COMENTARIO
En el inicio del discurso, los discípulos le preguntan a Jesús dos cosas: sobre el «cuándo» y sobre la «señal» de lo que va a ocurrir (v. 4). A lo largo del discurso, el Señor no les contesta sobre el cuándo sino sobre «quién»: será Él, el Hijo del Hombre glorioso, quien vendrá a consolar a los suyos (vv. 24-27); del mismo modo les da como señal una consigna: la vigilancia.
Las primeras palabras de Jesús versan sobre «el comienzo de los dolores» (v. 8): la tribulación que aparecerá antes de la destrucción de Jerusalén (vv. 6-8) es semejante a las tribulaciones que sufrirán los cristianos (vv. 9-13). En ambos casos la indicación del Señor es una invitación a la esperanza (vv. 7.11.13).

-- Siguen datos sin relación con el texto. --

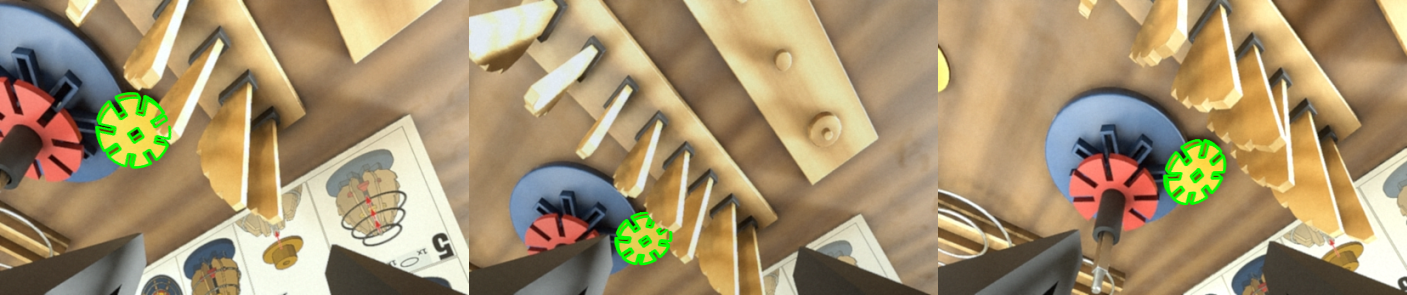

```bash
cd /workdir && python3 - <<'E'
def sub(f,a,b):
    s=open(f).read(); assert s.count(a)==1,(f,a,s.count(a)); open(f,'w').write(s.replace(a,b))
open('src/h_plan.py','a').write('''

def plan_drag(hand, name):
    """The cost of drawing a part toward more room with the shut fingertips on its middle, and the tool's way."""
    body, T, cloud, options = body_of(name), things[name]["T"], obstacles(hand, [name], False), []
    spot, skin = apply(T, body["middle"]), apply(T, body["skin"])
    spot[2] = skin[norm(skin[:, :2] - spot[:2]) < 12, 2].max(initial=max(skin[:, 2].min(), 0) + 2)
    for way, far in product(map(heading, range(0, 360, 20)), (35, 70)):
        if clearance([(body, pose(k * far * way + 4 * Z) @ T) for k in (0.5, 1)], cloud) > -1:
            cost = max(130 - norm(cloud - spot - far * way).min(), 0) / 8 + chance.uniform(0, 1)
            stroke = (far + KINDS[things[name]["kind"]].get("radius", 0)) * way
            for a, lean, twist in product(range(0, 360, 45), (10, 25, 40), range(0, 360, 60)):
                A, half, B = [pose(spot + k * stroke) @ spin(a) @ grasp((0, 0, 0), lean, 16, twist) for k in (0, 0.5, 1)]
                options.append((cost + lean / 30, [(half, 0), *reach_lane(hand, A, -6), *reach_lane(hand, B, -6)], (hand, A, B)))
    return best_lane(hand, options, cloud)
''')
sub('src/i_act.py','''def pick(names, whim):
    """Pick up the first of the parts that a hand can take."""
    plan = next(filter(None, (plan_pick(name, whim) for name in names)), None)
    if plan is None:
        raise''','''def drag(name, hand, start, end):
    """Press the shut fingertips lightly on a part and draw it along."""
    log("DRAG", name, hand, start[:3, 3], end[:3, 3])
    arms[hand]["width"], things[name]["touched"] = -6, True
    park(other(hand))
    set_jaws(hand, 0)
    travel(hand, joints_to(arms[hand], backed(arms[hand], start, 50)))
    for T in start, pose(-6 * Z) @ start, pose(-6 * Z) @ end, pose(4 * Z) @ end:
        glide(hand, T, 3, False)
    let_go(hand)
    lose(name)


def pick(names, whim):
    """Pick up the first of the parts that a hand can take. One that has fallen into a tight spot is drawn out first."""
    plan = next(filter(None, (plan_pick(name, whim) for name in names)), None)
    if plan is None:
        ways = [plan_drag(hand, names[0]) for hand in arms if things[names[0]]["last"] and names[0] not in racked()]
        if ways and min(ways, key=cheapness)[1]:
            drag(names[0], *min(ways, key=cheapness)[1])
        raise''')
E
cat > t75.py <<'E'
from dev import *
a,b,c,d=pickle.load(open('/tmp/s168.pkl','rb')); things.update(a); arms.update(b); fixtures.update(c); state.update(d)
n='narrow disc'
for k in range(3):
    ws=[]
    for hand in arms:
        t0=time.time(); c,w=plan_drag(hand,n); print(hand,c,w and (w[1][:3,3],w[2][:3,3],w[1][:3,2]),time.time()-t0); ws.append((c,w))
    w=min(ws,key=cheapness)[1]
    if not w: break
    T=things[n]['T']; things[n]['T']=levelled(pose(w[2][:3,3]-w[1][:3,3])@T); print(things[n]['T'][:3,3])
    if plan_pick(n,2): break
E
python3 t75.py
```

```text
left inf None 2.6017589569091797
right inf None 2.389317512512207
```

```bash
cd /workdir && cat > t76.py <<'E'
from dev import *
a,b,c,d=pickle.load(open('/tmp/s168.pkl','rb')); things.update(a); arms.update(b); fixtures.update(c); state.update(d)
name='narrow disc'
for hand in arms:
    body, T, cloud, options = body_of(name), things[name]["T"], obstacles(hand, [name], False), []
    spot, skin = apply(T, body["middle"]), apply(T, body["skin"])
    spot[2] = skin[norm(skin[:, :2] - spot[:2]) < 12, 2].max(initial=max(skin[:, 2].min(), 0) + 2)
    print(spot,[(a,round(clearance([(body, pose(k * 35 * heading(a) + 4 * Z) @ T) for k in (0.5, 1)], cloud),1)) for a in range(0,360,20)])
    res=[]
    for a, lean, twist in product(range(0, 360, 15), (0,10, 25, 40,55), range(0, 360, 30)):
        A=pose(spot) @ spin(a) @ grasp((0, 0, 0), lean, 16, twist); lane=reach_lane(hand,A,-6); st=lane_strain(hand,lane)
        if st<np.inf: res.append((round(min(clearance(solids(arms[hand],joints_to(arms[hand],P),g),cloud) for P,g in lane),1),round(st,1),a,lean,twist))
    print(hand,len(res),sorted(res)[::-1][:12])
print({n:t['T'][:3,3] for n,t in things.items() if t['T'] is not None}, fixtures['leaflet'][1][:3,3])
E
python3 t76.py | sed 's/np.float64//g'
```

Jesucristo les advierte de los peligros que van a correr (vv. 6-9.12-13): sucederán acontecimientos ante los cuales los discípulos tienen que estar alerta para no sucumbir en la tentación y para no dejarse engañar por falsos profetas; serán perseguidos y odiados por el nombre de Jesús; deberán dar testimonio de su fe. La historia de la primitiva Iglesia da fe de la verdad de las palabras del Señor: la sola condición de cristiano ponía en trance de ser acusado ante los tribunales. San Justino (siglo II) llega a decir que «contra nosotros el solo nombre de cristiano sirve de prueba» (Apologia 1,4,4). También a lo largo de la historia han sido y son incontables los cristianos sobre los que recaen, abierta o solapadamente, los efectos del odio al Evangelio, atentando a sus vidas, fama y bienes. Pero todo es nada en comparación de la gloria con que se premiará a los que perseveren (cfr Rm 8,18). Por eso, las últimas palabras del Señor (v. 13) exhortan a la perseverancia personal: «El que persevere hasta el fin, ése se salvará».
Hay una nota de providencia en las palabras de Jesús: las persecuciones y dificultades serán ocasión para ofrecer un testimonio del Evangelio ante los perseguidores (v. 9) y para que sea predicado a todos los pueblos (v. 10), porque Dios estará con ellos, y el Espíritu les dirá lo que tienen que decir (vv. 11-12). Así fueron entendidas estas palabras en la tradición cristiana: «[Señor],Tú me has concedido exultar de gozo entre los gentiles y proclamar por todas partes tu nombre, lo mismo en la prosperidad que en la adversidad. Tú me has hecho comprender que cuanto me sucede, lo mismo bueno que malo, he de recibirlo con idéntica disposición, dando gracias a Dios que me otorgó esta fe inconmovible y que constantemente me escucha. Tú has concedido a este ignorante el poder realizar en estos tiempos esta obra tan piadosa y maravillosa, imitando a aquellos de los que el Señor predijo que anunciarían su Evangelio para que llegue a oídos de todos los pueblos. ¿De dónde me vino después este don tan grande y tan saludable: conocer y amar a Dios, perder a mi patria y a mis padres y llegar a esta gente de Irlanda, para predicarles el Evangelio, sufrir ultrajes de parte de los incrédulos, ser despreciado como extranjero, sufrir innumerables persecuciones hasta ser encarcelado y verme privado de mi condición de hombre libre, por el bien de los demás? (…) Mucho es lo que debo a Dios, que me concedió gracia tan grande de que muchos pueblos renacieron a Dios por mí» (S. Patricio, Confessio 14).